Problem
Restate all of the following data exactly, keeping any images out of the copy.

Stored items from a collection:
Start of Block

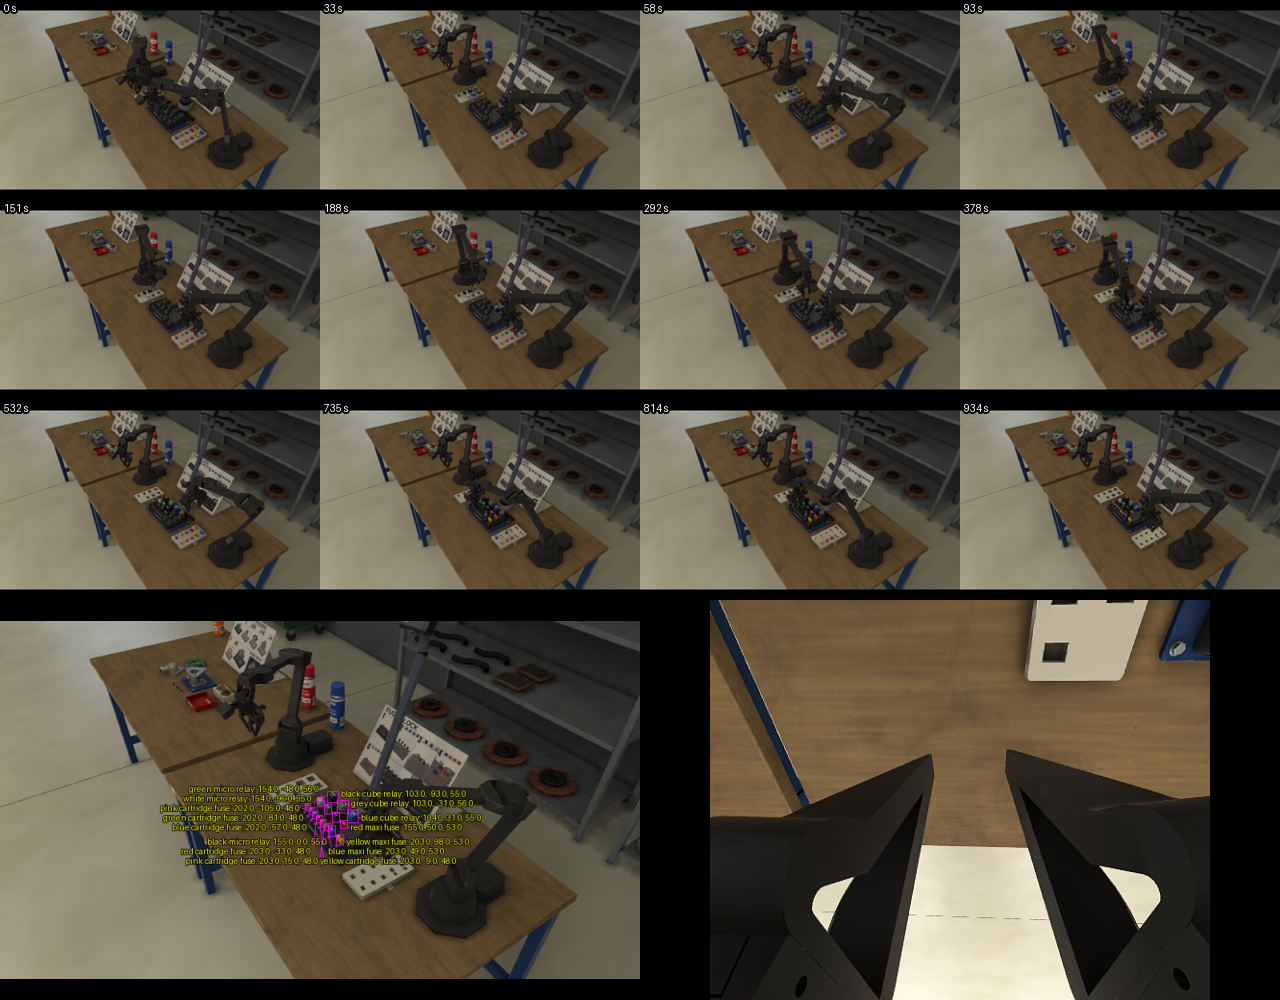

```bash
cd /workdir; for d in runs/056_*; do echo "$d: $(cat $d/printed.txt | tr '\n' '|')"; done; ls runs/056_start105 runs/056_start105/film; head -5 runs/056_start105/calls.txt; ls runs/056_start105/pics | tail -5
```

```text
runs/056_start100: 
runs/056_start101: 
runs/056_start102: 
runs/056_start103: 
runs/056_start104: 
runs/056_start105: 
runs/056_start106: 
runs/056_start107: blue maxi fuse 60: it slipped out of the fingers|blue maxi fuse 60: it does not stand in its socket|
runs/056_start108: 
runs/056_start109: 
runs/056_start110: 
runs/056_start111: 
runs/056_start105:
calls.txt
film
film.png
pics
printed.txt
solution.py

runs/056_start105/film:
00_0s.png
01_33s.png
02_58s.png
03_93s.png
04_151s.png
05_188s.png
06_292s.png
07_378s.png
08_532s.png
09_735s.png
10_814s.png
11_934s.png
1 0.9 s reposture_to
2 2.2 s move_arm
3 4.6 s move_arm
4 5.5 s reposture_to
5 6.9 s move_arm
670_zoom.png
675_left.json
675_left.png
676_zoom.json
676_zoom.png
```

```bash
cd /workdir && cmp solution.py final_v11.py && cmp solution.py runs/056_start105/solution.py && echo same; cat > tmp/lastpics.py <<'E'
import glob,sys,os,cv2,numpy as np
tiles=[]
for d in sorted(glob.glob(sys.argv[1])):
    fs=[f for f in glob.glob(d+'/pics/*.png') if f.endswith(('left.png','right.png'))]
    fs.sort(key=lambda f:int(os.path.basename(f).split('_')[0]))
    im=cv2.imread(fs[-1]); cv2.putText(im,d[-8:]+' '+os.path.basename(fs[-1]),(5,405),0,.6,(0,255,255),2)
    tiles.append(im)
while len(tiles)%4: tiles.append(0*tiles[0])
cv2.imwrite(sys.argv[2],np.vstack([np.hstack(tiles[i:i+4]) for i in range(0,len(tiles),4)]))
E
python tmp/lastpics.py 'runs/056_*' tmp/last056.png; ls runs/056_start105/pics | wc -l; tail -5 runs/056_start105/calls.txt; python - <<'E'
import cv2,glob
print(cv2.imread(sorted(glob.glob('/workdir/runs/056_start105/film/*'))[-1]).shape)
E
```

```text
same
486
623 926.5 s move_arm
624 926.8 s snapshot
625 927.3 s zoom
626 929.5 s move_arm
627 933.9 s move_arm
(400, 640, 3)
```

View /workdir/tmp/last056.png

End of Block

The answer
```bash
cd /workdir; for d in runs/056_*; do echo "$d: $(cat $d/printed.txt | tr '\n' '|')"; done; ls runs/056_start105 runs/056_start105/film; head -5 runs/056_start105/calls.txt; ls runs/056_start105/pics | tail -5
```

```text
runs/056_start100: 
runs/056_start101: 
runs/056_start102: 
runs/056_start103: 
runs/056_start104: 
runs/056_start105: 
runs/056_start106: 
runs/056_start107: blue maxi fuse 60: it slipped out of the fingers|blue maxi fuse 60: it does not stand in its socket|
runs/056_start108: 
runs/056_start109: 
runs/056_start110: 
runs/056_start111: 
runs/056_start105:
calls.txt
film
film.png
pics
printed.txt
solution.py

runs/056_start105/film:
00_0s.png
01_33s.png
02_58s.png
03_93s.png
04_151s.png
05_188s.png
06_292s.png
07_378s.png
08_532s.png
09_735s.png
10_814s.png
11_934s.png
1 0.9 s reposture_to
2 2.2 s move_arm
3 4.6 s move_arm
4 5.5 s reposture_to
5 6.9 s move_arm
670_zoom.png
675_left.json
675_left.png
676_zoom.json
676_zoom.png
```

```bash
cd /workdir && cmp solution.py final_v11.py && cmp solution.py runs/056_start105/solution.py && echo same; cat > tmp/lastpics.py <<'E'
import glob,sys,os,cv2,numpy as np
tiles=[]
for d in sorted(glob.glob(sys.argv[1])):
    fs=[f for f in glob.glob(d+'/pics/*.png') if f.endswith(('left.png','right.png'))]
    fs.sort(key=lambda f:int(os.path.basename(f).split('_')[0]))
    im=cv2.imread(fs[-1]); cv2.putText(im,d[-8:]+' '+os.path.basename(fs[-1]),(5,405),0,.6,(0,255,255),2)
    tiles.append(im)
while len(tiles)%4: tiles.append(0*tiles[0])
cv2.imwrite(sys.argv[2],np.vstack([np.hstack(tiles[i:i+4]) for i in range(0,len(tiles),4)]))
E
python tmp/lastpics.py 'runs/056_*' tmp/last056.png; ls runs/056_start105/pics | wc -l; tail -5 runs/056_start105/calls.txt; python - <<'E'
import cv2,glob
print(cv2.imread(sorted(glob.glob('/workdir/runs/056_start105/film/*'))[-1]).shape)
E
```

```text
same
486
623 926.5 s move_arm
624 926.8 s snapshot
625 927.3 s zoom
626 929.5 s move_arm
627 933.9 s move_arm
(400, 640, 3)
```

View /workdir/tmp/last056.png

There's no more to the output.